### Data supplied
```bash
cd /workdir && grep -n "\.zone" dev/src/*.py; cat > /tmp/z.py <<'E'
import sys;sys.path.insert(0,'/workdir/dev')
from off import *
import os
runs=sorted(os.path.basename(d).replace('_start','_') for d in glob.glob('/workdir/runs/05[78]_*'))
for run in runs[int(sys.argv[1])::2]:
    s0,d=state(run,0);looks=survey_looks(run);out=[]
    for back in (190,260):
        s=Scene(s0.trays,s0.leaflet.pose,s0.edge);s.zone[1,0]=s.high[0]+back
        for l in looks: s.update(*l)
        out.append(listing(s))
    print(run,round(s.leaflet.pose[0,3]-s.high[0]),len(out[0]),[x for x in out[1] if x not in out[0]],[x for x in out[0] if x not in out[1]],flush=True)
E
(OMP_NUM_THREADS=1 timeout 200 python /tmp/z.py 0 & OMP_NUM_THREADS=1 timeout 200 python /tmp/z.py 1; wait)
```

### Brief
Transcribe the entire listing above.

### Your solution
```bash
cd /workdir && grep -n "\.zone" dev/src/*.py; cat > /tmp/z.py <<'E'
import sys;sys.path.insert(0,'/workdir/dev')
from off import *
import os
runs=sorted(os.path.basename(d).replace('_start','_') for d in glob.glob('/workdir/runs/05[78]_*'))
for run in runs[int(sys.argv[1])::2]:
    s0,d=state(run,0);looks=survey_looks(run);out=[]
    for back in (190,260):
        s=Scene(s0.trays,s0.leaflet.pose,s0.edge);s.zone[1,0]=s.high[0]+back
        for l in looks: s.update(*l)
        out.append(listing(s))
    print(run,round(s.leaflet.pose[0,3]-s.high[0]),len(out[0]),[x for x in out[1] if x not in out[0]],[x for x in out[0] if x not in out[1]],flush=True)
E
(OMP_NUM_THREADS=1 timeout 200 python /tmp/z.py 0 & OMP_NUM_THREADS=1 timeout 200 python /tmp/z.py 1; wait)
```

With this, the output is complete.